Новелла построена как рассказ в рассказе. Монолог героя свидетельствует о незащищенности человека от воспоминаний. Начиная рассказывать, герой и не подозревает, какую власть все еще имеет над ним прошлое. Слова рассказчика: "Однажды я жил в этой местности" - еще в мире обыденном. Авторское: "Он не спал… и мысленно смотрел в то лето…" - это уже свершившееся преображение. У Бунина "звучащие" слова. Таинственная, шуршащая тишина передается ритмикой фразы, почти в каждой мы слышим свистящие и шипящие звуки ("И стоял и не гас за чернотой низкого леса зеленоватый полусвет, слабо отражавшийся в плоско белеющей воде вдали"; "И все где-то что-то шуршало, ползало…"). Символическим становится слово "болото". Юношескую любовь всколыхнуло болото усадебной жизни. В воспоминаниях герой как бы уходит от болота однообразного существования, в которое погружен сам. Счастье любви и воспоминаний возможно лишь вследствие остановки, выхода из размеренности привычной жизни. Поезд, вагон первого класса: все заранее известно, но стоило случиться заминке - и привычный мир отступил.

В лирической прозе ощущается настойчивое стремление к идеалу. Поэтому отсутствует финал в обычном значении. "Прощания с воспоминаниями" так и не получилось. Подтекстно читатель понимает: что-то произошло в душе героя, процесс переоценки ценностей только начался. Когда и чем он закончится, читателю предстоит решить самому.

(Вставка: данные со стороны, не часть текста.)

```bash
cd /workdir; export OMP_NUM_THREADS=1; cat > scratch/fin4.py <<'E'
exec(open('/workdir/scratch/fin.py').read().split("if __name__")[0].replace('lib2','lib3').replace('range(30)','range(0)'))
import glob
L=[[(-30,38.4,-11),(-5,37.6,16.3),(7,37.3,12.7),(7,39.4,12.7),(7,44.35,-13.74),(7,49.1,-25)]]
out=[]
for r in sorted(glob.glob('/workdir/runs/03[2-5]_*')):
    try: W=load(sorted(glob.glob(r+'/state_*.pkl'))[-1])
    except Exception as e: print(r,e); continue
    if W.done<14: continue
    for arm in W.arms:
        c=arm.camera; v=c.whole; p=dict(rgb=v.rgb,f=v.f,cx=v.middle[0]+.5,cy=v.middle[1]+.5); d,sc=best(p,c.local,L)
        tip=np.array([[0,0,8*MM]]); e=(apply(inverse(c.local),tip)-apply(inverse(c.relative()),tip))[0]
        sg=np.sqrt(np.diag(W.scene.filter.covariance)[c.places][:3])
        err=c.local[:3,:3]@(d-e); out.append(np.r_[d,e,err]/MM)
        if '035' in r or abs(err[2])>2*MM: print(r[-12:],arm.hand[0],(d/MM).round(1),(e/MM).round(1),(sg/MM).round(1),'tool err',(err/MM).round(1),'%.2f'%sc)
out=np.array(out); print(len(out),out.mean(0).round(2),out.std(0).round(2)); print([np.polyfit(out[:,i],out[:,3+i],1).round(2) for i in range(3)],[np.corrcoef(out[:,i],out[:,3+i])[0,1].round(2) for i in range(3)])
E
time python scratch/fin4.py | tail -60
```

Интересно, что в новеллах "Руся" и "Чистый понедельник" есть нечто общее: перекличка ряда слов со значением "странный" ("странная любовь", "странный город" в "Чистом понедельнике"; "странный полусвет" в "Русе"). Странной кажется не только любовь, но и весь мир, Бунин писал, что жизнь уходит быстро, и мы начинаем ценить ее лишь тогда, когда все остается позади.

Когда тебе девятнадцать, это еще не совсем понятно, но то, что рассказы цикла "Темные аллеи" звучат пронзительно, как натянутые струны, значимо. Трагическая неслиянность любящих предстает у Бунина как закономерность человеческого бытия.